The Justice Function: The societal process of determining fault and punishing wrongdoing. In this view, the appropriate response to a crime like rape is the swift, certain, and severe punishment of the perpetrator by the state.
The Insurance Function: The societal process of compensating individuals for loss and suffering. In this view, the appropriate response to the trauma of an assault is therapeutic and medical support, which should be covered by a functional healthcare system or a specific victim's compensation fund.
The MARG platform argues that by tying massive, lottery-like financial payouts to the justice function, the current system has corrupted both. It turns a quest for justice into a potential get-rich-quick scheme, which perversely incentivizes greed-driven lawsuits. It also creates a system where the "justice" a victim receives is often dependent not on the severity of their suffering, but on the perceived depth of the defendant's pockets. The proposal to decouple these two functions is an attempt to restore the integrity of the justice system, reframing it as a search for truth and accountability, not a vehicle for financial enrichment.
Section 25.2: The Jurisprudence of Memory and Redemption
The proposal to radically shorten statutes of limitation for most crimes is grounded in two distinct and powerful philosophical arguments.
The Cognitive Science Argument: This is based on the overwhelming scientific evidence of the fallibility of human memory. Decades of research in cognitive psychology have shown that memory is not a reliable recording device. It is a reconstructive process, highly susceptible to suggestion, bias, and simple decay over time. The Corbin campaign's argument is that a justice system that allows for trials based on decades-old memories is not a just system. It is a system that invites wrongful convictions and acquittals based on unreliable and often emotionally charged testimony.

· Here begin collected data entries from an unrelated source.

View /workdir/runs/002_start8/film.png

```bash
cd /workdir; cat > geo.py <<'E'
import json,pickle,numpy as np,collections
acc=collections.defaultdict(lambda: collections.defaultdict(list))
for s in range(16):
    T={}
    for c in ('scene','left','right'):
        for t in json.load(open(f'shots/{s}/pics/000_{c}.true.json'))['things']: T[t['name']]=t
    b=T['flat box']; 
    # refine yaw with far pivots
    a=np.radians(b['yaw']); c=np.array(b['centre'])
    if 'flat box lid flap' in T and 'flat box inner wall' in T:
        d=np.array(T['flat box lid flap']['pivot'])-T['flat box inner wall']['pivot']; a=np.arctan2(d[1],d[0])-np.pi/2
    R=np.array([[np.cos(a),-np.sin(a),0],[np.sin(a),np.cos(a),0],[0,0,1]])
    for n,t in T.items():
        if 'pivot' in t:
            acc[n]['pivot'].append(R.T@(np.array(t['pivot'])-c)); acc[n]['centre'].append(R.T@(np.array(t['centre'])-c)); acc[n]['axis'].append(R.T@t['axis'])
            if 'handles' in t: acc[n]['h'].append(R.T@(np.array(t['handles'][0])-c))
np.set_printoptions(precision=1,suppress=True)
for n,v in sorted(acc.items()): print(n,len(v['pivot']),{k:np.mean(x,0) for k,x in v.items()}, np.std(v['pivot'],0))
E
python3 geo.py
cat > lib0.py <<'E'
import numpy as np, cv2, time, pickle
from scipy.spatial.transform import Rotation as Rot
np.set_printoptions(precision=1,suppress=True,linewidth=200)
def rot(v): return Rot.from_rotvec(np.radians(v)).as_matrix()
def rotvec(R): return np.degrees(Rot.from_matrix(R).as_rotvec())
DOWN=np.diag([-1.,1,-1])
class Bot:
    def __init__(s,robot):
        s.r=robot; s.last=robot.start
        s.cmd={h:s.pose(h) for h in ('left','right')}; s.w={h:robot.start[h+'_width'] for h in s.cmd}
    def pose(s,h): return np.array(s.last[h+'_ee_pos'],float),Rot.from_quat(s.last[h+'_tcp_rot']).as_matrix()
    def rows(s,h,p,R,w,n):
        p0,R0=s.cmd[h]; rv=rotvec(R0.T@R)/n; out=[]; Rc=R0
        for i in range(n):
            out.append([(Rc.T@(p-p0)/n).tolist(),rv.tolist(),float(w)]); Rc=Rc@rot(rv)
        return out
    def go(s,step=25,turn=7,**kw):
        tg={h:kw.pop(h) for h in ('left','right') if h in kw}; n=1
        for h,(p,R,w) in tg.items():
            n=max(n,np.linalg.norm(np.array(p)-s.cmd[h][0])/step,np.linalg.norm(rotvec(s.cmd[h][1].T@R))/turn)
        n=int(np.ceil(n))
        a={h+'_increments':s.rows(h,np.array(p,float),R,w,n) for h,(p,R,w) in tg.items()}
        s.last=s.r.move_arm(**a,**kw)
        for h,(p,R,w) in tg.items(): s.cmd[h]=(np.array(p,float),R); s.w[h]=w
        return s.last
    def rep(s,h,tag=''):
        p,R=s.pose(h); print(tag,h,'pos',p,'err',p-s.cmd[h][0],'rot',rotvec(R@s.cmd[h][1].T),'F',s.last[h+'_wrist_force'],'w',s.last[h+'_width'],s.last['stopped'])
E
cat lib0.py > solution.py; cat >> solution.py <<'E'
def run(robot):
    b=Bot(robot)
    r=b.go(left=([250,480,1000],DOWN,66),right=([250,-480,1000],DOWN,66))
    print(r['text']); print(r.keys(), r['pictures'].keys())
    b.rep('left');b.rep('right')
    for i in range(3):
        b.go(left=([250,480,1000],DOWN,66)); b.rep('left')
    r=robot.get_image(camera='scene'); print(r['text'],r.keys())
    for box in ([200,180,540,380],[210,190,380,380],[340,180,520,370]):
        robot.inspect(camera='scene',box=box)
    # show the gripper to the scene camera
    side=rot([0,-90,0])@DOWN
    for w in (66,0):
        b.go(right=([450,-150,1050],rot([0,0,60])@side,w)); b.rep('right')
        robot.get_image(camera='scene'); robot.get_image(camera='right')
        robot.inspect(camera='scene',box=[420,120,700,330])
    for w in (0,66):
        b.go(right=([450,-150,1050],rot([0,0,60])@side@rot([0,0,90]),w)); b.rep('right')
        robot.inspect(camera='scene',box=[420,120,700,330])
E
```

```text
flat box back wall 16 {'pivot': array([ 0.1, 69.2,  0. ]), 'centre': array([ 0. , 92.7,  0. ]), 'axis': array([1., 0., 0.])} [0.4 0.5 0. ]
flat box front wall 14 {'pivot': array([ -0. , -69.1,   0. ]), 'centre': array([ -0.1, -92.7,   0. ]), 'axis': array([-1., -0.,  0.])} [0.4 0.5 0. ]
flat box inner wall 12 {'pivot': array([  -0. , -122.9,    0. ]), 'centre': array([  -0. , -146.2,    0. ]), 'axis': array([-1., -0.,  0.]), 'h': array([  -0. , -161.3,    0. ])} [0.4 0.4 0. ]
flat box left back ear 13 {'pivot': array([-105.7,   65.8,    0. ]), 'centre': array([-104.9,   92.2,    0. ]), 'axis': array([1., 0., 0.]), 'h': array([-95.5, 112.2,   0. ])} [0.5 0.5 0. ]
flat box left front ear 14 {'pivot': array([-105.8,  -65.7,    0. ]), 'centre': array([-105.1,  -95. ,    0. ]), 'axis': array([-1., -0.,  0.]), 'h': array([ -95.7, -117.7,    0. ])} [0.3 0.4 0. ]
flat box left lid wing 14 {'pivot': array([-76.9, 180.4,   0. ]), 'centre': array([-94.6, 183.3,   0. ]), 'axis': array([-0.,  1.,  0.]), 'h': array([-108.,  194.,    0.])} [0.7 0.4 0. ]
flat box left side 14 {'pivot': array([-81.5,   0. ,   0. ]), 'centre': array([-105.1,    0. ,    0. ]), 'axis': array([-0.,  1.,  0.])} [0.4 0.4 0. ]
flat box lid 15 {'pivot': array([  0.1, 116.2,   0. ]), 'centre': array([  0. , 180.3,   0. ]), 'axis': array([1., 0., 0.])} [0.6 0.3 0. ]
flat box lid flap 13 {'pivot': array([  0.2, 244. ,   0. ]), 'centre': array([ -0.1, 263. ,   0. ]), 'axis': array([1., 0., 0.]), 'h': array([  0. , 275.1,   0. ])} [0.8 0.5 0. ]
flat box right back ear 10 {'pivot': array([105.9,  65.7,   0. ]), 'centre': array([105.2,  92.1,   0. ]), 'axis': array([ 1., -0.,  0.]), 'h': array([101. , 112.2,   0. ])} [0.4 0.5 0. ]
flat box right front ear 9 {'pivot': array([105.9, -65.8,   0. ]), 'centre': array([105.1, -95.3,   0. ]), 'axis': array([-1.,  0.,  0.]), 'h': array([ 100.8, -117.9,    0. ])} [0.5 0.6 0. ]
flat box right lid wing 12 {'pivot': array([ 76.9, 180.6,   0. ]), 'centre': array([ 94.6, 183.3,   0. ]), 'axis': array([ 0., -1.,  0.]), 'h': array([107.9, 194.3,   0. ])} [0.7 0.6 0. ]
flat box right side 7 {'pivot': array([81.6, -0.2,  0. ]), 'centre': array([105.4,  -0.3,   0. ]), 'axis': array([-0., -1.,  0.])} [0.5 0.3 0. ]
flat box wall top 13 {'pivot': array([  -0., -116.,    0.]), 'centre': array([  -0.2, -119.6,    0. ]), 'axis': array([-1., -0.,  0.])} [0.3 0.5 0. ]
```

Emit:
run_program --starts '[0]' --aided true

The Philosophical Argument: This is based on a belief in the possibility of redemption and personal change. A legal system with extremely long or non-existent statutes of limitation is a system that implicitly believes a person is defined, forever, by the worst act of their past. It is a system of perpetual punishment. A system with shorter, clearer statutes of limitation is one that, while still punishing wrongdoing, allows for the possibility that a person can change, pay their debt to society, and move forward. It is a choice between a legal philosophy of permanent condemnation and one that allows for the possibility of a second act.
Section 25.3: Principle-Based Law vs. Contingency-Based Law
The final set of proposals—using simple, broad principles to close the loopholes exploited by the powerful—is the culmination of the entire legal reform platform. It is an argument for a fundamental shift from a contingency-based legal system to a principle-based one.
Contingency-Based Law (The Status Quo): This is a system that attempts to write a specific rule for every conceivable action and contingency. The result is a multi-million-word legal code that is incomprehensible and full of inevitable gaps and contradictions, which the wealthy can hire experts to exploit.
Principle-Based Law (The MARG Proposal): This is a system built on a few, simple, and universally understandable principles (e.g., "You are responsible for the debts of the entities you control").
The argument is that a simple, principle-based system is ultimately more robust and harder to game. While a clever lawyer can always find a way around a specific, detailed rule, it is much harder to argue to a jury of one's peers that one has not violated a clear, common-sense principle. This is a deeply democratic vision of the law, one that seeks to return the power of judgment from a small, elite class of legal experts to the common sense of the citizenry.